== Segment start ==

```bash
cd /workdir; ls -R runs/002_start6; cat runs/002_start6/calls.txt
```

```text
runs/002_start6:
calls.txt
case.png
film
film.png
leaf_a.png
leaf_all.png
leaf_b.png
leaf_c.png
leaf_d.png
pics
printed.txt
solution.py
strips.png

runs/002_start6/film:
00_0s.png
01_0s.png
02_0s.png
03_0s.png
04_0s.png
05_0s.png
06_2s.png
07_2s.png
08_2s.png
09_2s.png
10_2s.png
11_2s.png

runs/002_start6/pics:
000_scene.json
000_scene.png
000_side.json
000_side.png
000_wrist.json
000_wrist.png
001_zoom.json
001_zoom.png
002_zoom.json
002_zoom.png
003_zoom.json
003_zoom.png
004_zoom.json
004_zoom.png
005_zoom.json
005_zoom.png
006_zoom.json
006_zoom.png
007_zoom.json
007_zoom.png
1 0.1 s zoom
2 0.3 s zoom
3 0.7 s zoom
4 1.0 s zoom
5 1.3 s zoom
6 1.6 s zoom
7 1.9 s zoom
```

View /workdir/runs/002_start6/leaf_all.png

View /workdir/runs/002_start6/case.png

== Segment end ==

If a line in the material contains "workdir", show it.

cd /workdir; ls -R runs/002_start6; cat runs/002_start6/calls.txt
View /workdir/runs/002_start6/leaf_all.png
View /workdir/runs/002_start6/case.png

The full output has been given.